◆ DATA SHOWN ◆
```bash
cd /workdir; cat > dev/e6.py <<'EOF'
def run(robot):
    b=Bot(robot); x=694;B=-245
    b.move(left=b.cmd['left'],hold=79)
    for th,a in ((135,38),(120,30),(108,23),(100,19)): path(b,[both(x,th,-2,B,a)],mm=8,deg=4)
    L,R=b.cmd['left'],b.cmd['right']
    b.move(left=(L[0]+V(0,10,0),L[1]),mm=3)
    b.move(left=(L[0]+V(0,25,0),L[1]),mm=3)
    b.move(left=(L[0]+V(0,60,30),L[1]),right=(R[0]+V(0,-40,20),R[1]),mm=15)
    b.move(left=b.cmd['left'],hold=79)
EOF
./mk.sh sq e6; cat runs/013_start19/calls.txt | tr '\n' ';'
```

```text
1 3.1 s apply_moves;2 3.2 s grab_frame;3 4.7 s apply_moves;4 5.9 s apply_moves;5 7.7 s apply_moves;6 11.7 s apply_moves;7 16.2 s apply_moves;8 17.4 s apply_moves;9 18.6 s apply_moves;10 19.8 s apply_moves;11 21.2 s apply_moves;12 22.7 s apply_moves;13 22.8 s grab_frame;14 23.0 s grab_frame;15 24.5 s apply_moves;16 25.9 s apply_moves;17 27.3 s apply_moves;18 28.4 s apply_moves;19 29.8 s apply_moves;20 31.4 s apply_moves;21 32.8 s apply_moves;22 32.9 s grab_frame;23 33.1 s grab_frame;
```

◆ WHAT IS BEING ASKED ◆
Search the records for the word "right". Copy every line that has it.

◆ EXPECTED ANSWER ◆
    L,R=b.cmd['left'],b.cmd['right']
    b.move(left=(L[0]+V(0,60,30),L[1]),right=(R[0]+V(0,-40,20),R[1]),mm=15)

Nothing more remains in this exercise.